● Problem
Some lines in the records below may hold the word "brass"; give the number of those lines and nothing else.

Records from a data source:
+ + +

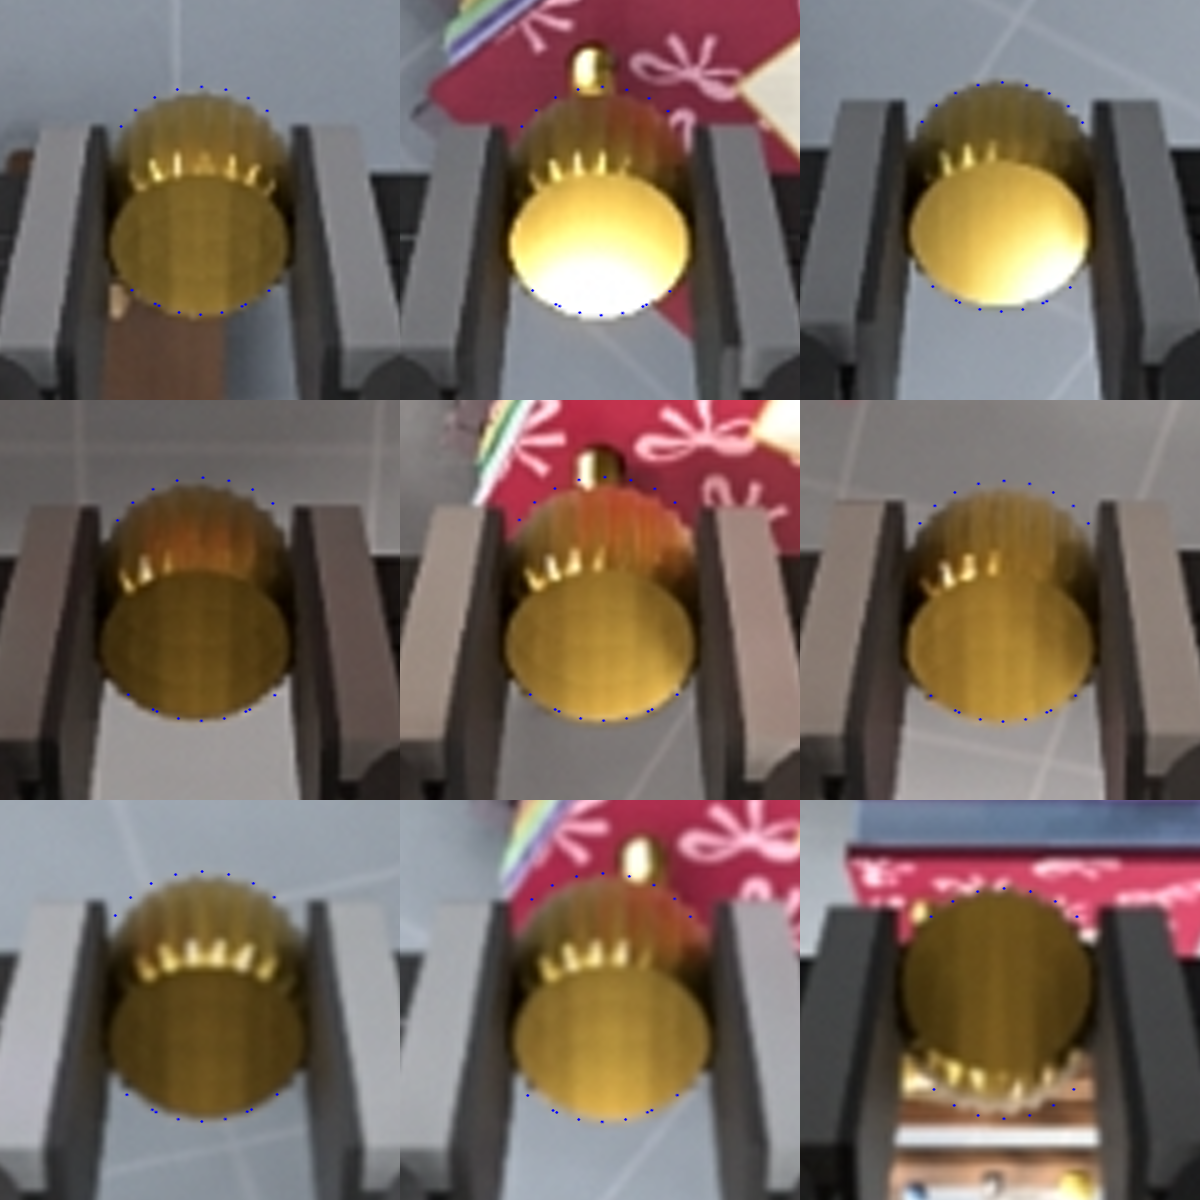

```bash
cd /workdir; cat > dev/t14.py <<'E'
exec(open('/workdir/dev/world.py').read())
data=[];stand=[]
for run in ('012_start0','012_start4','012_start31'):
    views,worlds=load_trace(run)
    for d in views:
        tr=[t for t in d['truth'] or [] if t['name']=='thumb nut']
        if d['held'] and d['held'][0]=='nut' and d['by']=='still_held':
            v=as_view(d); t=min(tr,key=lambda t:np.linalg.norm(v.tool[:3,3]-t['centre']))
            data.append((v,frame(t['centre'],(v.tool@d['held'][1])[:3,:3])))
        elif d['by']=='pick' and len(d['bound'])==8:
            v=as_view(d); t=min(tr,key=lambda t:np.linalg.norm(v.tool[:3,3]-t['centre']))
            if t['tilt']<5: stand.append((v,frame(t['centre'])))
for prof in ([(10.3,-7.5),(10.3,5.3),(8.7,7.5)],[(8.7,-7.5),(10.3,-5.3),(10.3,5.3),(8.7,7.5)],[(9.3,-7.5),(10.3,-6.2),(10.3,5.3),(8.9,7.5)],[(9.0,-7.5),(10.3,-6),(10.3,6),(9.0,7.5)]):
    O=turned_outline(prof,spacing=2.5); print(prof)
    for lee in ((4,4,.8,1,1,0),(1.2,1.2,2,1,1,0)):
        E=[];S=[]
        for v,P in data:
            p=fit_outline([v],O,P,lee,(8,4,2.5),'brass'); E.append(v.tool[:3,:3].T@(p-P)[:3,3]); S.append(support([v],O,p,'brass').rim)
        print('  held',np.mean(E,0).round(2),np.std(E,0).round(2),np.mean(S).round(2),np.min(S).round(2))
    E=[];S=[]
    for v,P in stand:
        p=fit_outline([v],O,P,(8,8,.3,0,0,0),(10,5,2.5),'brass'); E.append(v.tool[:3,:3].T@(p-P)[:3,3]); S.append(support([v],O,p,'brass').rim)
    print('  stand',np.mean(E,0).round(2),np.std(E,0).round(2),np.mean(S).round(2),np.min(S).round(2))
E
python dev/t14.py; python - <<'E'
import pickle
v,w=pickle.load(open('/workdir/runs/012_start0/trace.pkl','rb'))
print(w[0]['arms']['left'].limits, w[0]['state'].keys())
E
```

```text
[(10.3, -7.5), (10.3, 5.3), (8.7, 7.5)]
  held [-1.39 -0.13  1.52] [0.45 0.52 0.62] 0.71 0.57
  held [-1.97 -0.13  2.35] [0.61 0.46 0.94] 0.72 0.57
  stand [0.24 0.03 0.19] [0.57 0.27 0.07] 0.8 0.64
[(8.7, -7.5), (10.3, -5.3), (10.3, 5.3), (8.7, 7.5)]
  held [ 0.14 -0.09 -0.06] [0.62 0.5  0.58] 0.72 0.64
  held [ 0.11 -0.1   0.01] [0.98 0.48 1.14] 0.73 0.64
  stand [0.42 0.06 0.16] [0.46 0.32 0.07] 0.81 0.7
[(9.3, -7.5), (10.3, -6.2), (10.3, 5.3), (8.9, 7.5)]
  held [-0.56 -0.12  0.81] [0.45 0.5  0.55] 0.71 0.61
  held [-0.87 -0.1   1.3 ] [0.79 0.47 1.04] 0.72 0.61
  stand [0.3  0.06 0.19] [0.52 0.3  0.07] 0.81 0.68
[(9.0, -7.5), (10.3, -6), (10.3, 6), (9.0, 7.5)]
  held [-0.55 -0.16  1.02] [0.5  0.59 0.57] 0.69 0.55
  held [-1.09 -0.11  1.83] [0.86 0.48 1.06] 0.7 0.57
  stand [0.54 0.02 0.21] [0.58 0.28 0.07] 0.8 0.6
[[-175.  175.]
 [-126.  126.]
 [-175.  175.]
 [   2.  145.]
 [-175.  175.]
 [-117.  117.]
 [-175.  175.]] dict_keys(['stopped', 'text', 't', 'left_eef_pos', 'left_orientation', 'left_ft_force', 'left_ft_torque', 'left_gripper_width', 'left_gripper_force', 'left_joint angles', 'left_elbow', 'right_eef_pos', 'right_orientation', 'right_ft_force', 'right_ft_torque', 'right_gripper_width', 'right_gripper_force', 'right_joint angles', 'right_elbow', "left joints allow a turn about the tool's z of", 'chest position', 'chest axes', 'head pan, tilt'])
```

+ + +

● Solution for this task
2